Мальчик вернулся. Водитель велел ему вытереть пол, а сам ушел.
– Эй, можно тебя попросить кое о чем?
– Сбежать что ли хочешь?
– А ты поможешь?
– Нет. Ил(ь/и)ю кормить нужно обязательно. Он и так совсем плох стал в последний год.
– Тогда о другом попрошу.
– Проси.
– У меня читалка была с собой. Не выкинули еще?
– Не, она у меня.
– Дай прочитаю последнюю страницу. Она должна была обновиться.
– Хех, зачем.
– Просто надо.
– Любишь читать?
– Если не читать, то не поймешь, кто ты.
– А так не понятно?
– Ты -- это то, чем ты дышишь. А дышим мы, без сомнения книгами.
– Чего? Воздухом же..
– Животные дышат воздухом. Человек -- иное. Ему важен сюжет. Ему важно почему он дышит.
Последняя страница меня не заставила радоваться. Я лишь дважды прочел один абзац:
"Что же там впереди?
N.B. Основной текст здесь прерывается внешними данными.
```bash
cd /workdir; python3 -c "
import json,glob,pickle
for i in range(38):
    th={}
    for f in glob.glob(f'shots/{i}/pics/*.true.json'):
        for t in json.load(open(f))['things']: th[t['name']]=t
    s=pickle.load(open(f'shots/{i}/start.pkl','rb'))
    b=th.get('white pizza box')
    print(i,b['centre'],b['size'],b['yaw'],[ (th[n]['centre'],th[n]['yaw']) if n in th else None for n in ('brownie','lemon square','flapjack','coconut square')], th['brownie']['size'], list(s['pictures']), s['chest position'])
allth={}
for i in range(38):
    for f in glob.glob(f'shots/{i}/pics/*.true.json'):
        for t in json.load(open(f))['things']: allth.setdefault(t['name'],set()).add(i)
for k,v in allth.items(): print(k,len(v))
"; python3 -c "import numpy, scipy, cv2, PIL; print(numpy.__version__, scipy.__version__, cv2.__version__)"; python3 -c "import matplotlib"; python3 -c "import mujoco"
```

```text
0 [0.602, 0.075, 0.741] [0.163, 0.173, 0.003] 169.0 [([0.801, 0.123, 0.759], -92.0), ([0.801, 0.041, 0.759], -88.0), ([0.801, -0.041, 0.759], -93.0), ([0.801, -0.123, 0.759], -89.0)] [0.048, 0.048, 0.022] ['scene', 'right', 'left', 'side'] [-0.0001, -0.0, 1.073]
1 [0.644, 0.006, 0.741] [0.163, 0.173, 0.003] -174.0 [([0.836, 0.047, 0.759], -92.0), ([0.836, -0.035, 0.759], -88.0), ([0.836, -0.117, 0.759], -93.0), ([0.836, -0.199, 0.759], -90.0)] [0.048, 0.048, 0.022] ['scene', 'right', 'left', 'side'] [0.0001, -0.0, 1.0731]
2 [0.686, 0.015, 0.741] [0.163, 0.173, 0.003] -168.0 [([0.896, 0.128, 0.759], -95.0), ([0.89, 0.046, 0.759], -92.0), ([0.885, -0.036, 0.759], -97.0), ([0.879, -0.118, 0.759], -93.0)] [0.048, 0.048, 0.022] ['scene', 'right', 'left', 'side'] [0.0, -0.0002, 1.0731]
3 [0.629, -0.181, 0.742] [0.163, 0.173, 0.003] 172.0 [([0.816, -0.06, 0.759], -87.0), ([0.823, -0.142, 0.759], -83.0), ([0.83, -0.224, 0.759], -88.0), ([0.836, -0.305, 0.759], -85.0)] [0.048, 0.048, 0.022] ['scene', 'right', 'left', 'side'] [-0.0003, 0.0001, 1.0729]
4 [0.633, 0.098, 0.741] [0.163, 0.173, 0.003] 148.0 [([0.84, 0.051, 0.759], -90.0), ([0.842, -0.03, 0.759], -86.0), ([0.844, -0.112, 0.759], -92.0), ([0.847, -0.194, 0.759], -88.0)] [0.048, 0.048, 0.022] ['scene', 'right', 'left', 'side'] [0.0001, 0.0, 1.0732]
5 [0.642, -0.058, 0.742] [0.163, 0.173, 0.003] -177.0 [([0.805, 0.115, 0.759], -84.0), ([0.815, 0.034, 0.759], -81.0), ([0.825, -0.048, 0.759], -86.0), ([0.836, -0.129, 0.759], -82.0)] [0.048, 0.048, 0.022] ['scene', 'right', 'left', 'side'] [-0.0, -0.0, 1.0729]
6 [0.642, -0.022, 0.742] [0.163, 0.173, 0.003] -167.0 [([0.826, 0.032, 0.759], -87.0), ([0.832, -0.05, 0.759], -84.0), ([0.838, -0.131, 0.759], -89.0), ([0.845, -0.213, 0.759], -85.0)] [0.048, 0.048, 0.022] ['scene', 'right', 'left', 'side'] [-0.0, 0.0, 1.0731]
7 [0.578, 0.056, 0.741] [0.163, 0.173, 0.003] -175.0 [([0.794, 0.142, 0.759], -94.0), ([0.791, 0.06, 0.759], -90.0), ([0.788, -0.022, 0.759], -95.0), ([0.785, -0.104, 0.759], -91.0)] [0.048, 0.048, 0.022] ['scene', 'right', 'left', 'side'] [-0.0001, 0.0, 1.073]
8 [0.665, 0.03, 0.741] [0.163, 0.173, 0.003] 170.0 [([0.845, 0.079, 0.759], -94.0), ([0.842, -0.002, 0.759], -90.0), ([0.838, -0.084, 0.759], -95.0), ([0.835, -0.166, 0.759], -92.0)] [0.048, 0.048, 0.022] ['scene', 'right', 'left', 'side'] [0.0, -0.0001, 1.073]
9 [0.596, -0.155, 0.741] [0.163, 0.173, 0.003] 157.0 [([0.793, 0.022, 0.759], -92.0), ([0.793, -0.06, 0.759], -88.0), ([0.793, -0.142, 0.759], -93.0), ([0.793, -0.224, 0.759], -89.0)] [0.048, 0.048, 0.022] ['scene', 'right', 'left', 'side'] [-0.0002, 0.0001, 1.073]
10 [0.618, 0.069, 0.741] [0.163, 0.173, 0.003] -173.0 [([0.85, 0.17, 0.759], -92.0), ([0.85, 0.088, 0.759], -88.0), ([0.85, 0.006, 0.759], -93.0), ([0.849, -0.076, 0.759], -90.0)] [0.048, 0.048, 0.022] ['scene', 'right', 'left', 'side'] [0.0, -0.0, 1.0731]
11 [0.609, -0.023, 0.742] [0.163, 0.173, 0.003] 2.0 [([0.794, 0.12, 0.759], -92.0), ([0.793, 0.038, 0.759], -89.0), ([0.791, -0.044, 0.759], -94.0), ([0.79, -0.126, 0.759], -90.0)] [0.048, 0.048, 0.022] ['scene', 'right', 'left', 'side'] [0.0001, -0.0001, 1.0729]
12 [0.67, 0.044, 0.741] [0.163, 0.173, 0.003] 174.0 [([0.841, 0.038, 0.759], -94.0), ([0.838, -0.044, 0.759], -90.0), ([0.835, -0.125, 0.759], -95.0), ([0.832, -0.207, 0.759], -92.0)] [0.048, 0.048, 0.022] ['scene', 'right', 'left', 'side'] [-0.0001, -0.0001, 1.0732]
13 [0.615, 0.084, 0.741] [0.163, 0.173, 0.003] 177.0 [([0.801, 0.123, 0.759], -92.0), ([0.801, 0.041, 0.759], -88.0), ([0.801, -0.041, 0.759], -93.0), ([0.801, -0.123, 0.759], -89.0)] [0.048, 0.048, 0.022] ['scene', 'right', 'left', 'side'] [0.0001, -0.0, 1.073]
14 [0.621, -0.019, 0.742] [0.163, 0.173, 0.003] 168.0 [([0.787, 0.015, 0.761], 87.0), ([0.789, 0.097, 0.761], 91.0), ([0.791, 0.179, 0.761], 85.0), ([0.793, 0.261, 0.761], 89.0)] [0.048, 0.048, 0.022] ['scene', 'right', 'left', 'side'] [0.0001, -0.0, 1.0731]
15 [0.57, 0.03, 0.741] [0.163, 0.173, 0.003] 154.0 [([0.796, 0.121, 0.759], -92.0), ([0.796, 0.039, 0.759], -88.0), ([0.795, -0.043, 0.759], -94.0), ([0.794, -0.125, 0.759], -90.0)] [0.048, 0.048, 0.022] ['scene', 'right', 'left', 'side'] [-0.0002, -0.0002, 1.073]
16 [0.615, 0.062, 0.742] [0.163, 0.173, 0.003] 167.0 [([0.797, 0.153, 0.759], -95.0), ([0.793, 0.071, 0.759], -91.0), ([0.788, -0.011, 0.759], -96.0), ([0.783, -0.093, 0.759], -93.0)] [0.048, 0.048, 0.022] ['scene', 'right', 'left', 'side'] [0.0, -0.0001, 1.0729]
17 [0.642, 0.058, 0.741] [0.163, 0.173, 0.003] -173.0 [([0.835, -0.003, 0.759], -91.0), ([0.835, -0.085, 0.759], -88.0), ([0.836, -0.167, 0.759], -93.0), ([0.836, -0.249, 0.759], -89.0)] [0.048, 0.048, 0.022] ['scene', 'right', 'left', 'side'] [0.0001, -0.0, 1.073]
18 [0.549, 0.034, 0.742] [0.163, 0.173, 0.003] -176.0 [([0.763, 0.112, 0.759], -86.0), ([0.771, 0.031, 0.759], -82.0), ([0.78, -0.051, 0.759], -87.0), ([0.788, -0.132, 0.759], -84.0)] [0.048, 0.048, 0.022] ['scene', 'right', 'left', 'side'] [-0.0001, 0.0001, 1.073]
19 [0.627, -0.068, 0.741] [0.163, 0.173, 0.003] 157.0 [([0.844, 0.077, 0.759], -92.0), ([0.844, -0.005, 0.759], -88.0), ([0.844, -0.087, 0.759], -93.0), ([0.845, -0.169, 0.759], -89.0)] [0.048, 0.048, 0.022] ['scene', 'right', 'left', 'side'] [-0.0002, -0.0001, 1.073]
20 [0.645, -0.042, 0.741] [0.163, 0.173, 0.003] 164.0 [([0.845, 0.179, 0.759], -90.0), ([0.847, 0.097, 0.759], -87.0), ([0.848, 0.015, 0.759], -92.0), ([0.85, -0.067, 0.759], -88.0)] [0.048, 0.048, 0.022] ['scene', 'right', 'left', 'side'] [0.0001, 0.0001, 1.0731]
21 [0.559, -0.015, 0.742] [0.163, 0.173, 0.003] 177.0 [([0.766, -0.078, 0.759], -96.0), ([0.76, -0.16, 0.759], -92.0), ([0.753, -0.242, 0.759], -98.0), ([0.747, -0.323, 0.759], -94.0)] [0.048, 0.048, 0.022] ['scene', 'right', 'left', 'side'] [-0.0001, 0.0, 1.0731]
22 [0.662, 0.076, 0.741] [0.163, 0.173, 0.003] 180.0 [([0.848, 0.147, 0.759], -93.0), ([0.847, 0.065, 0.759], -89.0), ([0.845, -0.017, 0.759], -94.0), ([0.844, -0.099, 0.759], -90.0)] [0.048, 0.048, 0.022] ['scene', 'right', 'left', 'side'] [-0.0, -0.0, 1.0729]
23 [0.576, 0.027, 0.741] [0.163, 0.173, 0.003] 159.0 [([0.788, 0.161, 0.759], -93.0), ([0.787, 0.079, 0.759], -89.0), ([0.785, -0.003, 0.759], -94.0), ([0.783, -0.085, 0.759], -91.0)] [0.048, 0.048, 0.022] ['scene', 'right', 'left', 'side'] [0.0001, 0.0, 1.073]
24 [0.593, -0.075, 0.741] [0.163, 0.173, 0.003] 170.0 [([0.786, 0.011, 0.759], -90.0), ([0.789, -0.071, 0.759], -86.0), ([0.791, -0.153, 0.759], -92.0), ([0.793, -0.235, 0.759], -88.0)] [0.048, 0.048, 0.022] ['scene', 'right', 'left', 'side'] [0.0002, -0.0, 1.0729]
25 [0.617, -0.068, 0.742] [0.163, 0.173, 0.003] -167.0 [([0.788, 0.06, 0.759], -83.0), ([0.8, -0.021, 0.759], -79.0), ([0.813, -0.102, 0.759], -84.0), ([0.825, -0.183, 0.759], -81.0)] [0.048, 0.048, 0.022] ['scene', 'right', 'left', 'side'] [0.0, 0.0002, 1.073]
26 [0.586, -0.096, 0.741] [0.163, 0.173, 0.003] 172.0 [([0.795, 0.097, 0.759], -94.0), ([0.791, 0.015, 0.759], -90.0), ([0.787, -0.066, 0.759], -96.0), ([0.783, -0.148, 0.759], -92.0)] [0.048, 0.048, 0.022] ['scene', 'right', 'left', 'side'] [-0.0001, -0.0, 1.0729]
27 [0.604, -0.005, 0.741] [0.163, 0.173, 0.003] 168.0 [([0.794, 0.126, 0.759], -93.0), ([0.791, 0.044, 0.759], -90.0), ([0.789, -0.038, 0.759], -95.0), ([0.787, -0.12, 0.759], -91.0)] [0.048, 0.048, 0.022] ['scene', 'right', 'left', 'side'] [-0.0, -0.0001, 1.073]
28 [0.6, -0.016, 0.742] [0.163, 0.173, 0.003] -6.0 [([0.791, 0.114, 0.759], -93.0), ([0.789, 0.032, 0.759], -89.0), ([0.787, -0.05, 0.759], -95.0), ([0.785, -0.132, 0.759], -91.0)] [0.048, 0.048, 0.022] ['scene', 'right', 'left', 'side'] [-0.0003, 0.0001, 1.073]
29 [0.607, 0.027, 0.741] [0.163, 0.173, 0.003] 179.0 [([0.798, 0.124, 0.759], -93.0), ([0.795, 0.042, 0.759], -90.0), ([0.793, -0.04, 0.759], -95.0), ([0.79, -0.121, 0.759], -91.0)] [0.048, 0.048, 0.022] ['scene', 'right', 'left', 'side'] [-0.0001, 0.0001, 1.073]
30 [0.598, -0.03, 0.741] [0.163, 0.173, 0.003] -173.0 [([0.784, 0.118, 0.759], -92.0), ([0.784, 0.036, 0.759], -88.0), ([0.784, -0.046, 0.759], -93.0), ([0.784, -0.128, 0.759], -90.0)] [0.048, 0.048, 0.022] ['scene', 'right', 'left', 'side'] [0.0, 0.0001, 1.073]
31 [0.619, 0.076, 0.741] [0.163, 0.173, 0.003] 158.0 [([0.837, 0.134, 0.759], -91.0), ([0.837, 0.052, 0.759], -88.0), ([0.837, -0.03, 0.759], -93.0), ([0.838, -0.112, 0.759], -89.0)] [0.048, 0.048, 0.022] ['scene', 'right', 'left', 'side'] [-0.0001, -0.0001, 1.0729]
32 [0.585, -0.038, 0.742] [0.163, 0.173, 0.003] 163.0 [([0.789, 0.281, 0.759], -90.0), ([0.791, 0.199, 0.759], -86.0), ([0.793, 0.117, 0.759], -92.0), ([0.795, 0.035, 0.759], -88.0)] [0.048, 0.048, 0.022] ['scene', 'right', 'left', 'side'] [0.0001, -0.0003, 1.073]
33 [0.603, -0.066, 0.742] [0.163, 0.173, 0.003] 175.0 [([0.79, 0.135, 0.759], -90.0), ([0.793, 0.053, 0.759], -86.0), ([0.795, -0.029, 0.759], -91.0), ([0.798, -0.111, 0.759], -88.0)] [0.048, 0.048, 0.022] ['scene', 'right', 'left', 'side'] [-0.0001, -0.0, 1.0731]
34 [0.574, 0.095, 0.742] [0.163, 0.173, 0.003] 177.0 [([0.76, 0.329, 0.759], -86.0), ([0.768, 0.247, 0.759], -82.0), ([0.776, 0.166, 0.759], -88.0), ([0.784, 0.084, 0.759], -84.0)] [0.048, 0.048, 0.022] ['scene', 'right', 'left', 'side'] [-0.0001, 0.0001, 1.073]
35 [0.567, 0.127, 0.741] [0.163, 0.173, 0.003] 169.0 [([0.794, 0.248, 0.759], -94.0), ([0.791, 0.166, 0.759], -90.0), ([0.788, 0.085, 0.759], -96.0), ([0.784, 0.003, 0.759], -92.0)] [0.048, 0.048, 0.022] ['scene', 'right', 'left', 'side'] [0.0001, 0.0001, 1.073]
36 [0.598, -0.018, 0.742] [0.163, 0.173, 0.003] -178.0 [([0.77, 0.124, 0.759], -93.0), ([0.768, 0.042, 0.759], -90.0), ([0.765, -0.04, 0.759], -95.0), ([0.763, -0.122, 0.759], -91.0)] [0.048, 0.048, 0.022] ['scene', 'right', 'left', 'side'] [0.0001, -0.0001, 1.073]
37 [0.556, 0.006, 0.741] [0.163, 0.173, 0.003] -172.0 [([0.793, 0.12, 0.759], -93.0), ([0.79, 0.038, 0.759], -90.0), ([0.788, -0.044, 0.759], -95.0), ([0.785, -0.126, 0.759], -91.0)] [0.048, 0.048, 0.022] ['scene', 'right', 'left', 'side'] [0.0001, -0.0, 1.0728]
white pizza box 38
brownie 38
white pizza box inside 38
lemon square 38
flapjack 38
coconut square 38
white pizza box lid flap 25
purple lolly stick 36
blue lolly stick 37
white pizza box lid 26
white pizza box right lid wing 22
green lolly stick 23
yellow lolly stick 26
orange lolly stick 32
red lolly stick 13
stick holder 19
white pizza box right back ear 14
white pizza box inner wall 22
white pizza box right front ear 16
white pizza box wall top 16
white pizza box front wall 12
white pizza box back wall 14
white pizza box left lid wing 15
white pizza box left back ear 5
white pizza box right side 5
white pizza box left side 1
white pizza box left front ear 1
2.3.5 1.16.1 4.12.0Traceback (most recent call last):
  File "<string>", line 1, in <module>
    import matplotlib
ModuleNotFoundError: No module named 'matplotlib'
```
Я слышал явно лживые речи о том, что там непременно выход. Мы двигались не столько вперед, сколько вниз -- это ощущалось не телом, но рассудком. Мысли о том, что выхода нет отвлекали от тишины и темноты. Пугать себя чем-то не столь страшным, чем ужасы окружение -- это так по-людски. Так по-людски дышать друг другу в уши, на пути в пустоту. Во мне не было больше сил. Но главное, не было никакого желания идти дальше. Когда погас последний луч света, мне даже стало легче."
– Пора.
Водитель поднял меня на ноги. Сил вырываться не было, но я пытался переставлять ноги, имитируя шаг, имитируя, что мне не страшно. Задний двор. Костер. Толпа людей. Стоны хриплые, радостные, злые, скучающие. Меня швырнули перед костром. Так, что ничего не было видно, свет огня заставлял щуриться. Наконец, послышался шорох, начались мерзкие побулькивания, какие слышны процеживая слюну сквозь зубы. Треск веток.
Бесцветное тело, почти прозрачная кожа, острая человеческая голова с большими желто-коричневыми зубами, шипящая и смеющаяся. Руки на худых костях, мышцы свисающие, заметные сквозь кожу. Морщины паутиной по щекам. Шея столетнего старика, с гнилыми пятнами цветного лишая.